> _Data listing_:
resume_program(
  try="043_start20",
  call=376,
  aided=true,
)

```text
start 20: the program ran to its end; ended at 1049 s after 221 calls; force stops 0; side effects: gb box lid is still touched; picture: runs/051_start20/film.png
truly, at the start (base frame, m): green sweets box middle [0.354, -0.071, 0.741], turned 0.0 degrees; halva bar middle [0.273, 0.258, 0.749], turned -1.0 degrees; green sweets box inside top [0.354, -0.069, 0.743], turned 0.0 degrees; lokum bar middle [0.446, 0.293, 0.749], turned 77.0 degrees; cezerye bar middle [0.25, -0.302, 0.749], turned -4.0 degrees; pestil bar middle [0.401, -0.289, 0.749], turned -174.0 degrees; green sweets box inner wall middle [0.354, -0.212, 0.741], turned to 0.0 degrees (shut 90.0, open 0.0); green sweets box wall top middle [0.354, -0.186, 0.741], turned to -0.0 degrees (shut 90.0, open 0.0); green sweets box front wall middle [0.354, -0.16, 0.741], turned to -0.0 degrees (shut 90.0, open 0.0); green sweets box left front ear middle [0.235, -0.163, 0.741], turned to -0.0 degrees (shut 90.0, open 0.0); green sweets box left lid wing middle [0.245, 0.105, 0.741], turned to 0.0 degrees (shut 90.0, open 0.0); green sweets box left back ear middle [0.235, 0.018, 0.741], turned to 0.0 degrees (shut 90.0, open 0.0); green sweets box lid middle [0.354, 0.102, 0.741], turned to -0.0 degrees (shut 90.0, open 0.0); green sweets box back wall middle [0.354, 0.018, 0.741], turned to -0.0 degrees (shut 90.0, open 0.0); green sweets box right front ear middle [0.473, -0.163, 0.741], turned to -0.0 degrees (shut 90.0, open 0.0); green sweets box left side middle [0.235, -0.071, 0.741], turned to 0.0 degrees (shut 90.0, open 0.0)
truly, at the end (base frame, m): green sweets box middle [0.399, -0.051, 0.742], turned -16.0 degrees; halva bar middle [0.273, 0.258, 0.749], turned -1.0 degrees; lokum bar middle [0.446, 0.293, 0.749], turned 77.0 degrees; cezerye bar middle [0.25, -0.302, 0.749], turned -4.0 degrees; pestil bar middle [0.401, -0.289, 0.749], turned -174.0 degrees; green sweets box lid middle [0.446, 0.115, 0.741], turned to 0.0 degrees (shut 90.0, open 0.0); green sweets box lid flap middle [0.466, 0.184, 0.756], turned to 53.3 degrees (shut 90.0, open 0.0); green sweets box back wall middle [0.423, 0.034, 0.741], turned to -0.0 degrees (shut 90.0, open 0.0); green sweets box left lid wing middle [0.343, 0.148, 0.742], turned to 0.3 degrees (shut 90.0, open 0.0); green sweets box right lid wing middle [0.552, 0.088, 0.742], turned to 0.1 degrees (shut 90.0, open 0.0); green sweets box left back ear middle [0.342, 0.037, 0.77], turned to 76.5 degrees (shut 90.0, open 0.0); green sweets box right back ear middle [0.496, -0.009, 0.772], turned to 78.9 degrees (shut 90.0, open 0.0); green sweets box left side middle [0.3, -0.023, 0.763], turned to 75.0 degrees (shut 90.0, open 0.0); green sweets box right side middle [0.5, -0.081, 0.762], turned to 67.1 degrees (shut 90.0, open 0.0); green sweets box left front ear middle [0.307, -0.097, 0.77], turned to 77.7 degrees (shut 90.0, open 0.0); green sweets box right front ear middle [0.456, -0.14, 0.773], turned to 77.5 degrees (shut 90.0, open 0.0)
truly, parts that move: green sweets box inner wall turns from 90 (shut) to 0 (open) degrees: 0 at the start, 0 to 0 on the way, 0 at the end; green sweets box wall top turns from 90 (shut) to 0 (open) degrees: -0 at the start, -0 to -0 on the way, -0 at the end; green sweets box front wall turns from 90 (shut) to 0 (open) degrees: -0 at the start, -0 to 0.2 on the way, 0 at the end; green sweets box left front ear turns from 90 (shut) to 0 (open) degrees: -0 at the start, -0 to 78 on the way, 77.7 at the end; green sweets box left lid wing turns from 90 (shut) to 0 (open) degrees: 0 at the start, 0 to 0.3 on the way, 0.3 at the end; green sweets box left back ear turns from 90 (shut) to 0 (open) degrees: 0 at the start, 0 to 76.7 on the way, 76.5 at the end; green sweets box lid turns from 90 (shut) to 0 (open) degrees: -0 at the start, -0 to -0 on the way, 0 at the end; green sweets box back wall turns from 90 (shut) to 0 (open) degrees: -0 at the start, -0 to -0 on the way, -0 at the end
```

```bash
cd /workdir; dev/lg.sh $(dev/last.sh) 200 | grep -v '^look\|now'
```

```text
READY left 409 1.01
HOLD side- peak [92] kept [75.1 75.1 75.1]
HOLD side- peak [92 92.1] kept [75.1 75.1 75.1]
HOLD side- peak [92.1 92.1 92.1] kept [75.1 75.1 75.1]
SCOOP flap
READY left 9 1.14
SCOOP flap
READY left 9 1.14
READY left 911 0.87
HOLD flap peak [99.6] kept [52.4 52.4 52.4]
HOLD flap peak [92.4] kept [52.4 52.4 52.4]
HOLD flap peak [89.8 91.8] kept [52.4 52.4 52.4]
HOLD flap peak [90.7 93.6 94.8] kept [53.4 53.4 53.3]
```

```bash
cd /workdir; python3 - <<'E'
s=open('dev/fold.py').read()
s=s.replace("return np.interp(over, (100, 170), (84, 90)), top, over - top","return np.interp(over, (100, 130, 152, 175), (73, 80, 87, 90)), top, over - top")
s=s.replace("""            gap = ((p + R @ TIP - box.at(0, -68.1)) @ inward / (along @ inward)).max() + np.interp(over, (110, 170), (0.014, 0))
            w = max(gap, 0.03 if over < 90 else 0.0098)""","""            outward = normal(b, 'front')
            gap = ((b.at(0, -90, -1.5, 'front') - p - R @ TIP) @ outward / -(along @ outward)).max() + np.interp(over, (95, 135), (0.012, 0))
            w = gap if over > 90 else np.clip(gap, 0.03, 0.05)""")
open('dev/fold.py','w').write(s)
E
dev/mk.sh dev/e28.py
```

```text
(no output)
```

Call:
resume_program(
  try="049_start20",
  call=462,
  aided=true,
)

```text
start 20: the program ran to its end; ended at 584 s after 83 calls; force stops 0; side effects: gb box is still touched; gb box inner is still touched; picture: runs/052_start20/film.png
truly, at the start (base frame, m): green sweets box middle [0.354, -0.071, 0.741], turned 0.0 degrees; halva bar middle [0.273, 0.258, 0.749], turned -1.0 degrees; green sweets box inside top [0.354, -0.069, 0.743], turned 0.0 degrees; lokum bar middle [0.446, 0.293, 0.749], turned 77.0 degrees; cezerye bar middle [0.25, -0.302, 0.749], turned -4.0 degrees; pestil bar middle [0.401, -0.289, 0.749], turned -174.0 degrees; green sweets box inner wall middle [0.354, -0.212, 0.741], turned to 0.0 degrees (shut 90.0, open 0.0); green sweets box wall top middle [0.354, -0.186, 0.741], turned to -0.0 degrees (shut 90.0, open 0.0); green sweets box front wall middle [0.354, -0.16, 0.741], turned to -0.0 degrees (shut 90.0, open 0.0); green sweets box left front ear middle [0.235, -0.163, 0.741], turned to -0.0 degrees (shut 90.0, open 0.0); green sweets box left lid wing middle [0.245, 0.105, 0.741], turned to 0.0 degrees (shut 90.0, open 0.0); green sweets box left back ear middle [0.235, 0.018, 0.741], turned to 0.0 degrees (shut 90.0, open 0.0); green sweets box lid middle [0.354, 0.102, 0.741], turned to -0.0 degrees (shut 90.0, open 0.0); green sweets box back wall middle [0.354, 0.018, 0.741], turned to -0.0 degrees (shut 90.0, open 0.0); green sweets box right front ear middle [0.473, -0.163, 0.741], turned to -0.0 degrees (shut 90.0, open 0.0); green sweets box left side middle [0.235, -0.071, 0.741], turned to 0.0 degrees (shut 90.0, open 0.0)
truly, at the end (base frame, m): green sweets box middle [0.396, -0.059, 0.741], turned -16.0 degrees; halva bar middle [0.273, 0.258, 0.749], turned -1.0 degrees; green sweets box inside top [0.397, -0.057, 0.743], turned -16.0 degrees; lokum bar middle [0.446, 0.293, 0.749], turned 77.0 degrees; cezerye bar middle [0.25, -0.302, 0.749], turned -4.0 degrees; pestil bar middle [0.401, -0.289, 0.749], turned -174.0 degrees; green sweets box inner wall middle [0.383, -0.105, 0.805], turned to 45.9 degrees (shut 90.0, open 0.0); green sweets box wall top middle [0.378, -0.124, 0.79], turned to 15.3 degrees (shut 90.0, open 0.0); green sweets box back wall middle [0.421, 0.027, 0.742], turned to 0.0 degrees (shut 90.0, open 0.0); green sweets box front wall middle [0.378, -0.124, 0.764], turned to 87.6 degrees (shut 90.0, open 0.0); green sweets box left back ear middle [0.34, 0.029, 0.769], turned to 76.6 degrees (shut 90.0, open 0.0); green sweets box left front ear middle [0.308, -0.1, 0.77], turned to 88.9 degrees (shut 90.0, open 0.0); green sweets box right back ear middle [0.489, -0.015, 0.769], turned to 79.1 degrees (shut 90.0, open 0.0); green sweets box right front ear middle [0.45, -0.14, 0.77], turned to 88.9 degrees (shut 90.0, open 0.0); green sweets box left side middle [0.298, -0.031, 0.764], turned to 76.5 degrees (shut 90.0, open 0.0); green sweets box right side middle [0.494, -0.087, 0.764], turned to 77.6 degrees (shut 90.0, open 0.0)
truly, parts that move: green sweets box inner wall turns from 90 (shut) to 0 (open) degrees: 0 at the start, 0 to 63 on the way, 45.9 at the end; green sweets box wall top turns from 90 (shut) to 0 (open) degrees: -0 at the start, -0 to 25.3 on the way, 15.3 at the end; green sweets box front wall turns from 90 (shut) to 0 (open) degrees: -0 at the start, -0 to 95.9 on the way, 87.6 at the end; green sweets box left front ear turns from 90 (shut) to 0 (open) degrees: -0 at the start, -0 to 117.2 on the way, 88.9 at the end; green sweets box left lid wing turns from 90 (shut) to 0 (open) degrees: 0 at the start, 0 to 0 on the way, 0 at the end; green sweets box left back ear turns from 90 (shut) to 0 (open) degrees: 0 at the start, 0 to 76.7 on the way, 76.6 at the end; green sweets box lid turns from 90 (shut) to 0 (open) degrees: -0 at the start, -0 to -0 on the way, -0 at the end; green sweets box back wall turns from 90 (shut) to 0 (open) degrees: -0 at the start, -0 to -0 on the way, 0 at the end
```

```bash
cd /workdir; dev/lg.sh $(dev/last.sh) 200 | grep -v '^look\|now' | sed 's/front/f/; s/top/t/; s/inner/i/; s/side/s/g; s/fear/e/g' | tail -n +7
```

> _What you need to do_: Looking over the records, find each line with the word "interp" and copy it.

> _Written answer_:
s=s.replace("return np.interp(over, (100, 170), (84, 90)), top, over - top","return np.interp(over, (100, 130, 152, 175), (73, 80, 87, 90)), top, over - top")
s=s.replace("""            gap = ((p + R @ TIP - box.at(0, -68.1)) @ inward / (along @ inward)).max() + np.interp(over, (110, 170), (0.014, 0))
            gap = ((b.at(0, -90, -1.5, 'front') - p - R @ TIP) @ outward / -(along @ outward)).max() + np.interp(over, (95, 135), (0.012, 0))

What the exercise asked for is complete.